Nella foto infatti c’è mia nonna davanti alla gabbia di un procione e in quella seguente un tipo di bovino tipico del Texas

A New York visitarono l’Empire State Building, ovvero il grattacielo più alto del mondo. Al 102esimo piano la nonna scattò questa foto mentre il nonno guardava il panorama. Mio nonno mi ha detto che nel grattacielo c’era un ascensore molto grande e velocissimo; per arrivare al 102esimo piano impiegò solo pochi minuti. Aveva un po’ di vertigini ma la vista era bellissima e si vedeva tutto, quasi come se fossero stati in aereo.

In questo altro scatto i nonni erano in gita sul fiume Mississippi che attraversarono in battello. Sono con degli amici messicani. In primo piano, a sinistra, c’era Aimi Herrera Acosta, dietro sua moglie Rosamaria e dietro ancora mia nonna. A destra invece, in primo piano, c’era mio nonno e dietro una ragazza di cui però non ricorda il nome.

 Un’altra esperienza che mi hanno raccontato è stata quando in un locale, a New Orleans, ascoltarono musica jazz pagando solo un dollaro.

In questa foto ci sono appunto i musicisti. Mio nonno ricorda che all’epoca New Orleans era famosa perché piena di locali di musica jazz.
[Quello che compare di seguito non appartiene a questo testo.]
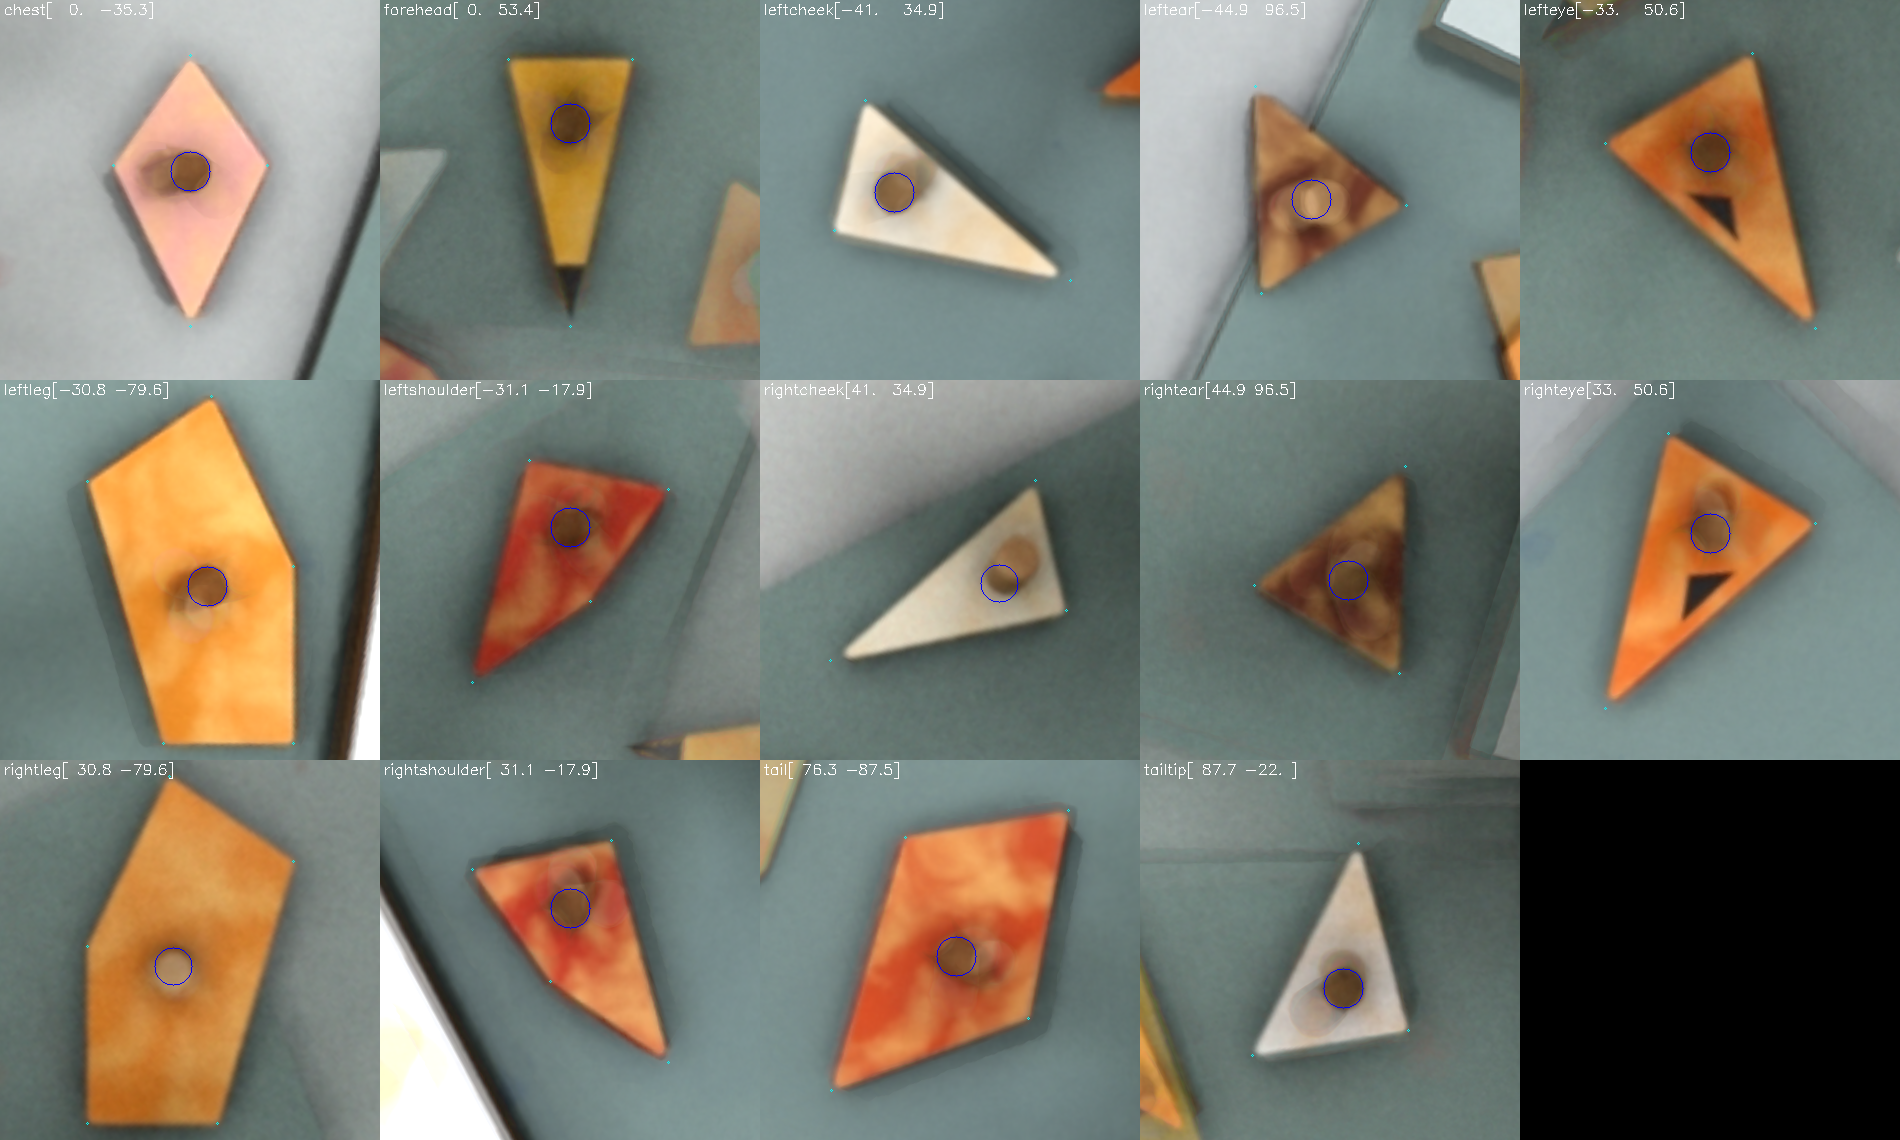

In questo video la storia del jazz a New Orleans

 Dopo il primo anno vissuto là sarebbero dovuti tornare, ma il Responsabile del laboratorio dove lavorava mio nonno gli propose di rimanere per un altro anno con uno stipendio molto più alto. A mia nonna non piaceva vivere negli Stati Uniti dal momento che non aveva molti amici, le mancava la sua famiglia e non aveva autonomia, ma per restare con mio nonno acconsentì. Alla fine del secondo anno di permanenza, nel 1971, nonna rimase incinta e dato che non potevano rimanere nella loro casa (perché i bambini non erano ammessi), decisero di ritornare in Italia, dove con i soldi risparmiati comprarono una casa a Parma. Qui nacque mio zio. Diversi anni dopo si trasferirono a Napoli dove, nel 1976, è nata mia mamma e dove vivono tutt’oggi.                      

Nonno mi ha raccontato anche altre esperienze divertentissime che hanno vissuto negli Stati Uniti. Durante il primo anno in Texas, i nonni decisero di trascorrere il Natale in Messico. Avevano saputo che per poter rientrare negli Stati Uniti, quando tornavano, c’era bisogno di un permesso speciale. Mio nonno si procurò il permesso, ma durante il viaggio, a metà strada, si accorse di averlo dimenticato. Lasciò nonna da sola in un albergo e si diresse verso l’aeroporto più vicino per tornare a Dallas. Recuperò il permesso e la sera stessa raggiunse mia nonna. Tornando dal Messico, nessuno glielo chiese e nonno, arrabbiatissimo, glielo fece vedere lo stesso. 

E ancora…..

Appena arrivati negli Stati Uniti, il capo di mio nonno li invitò a cena ad un party con tutti i medici che lavoravano con lui. Erano le feste di Natale e loro andarono volentieri. Quando arrivarono, fecero vedere a mia nonna una macchina che serviva per stendere la pasta fatta in casa e le dissero che doveva farla lei. Nonna non l’aveva mai fatta, anche se l’aveva vista cucinare molte volte da sua madre. Alla fine nonna, sotto lo sguardo di tutti, fece le tagliatelle, che vennero buonissime.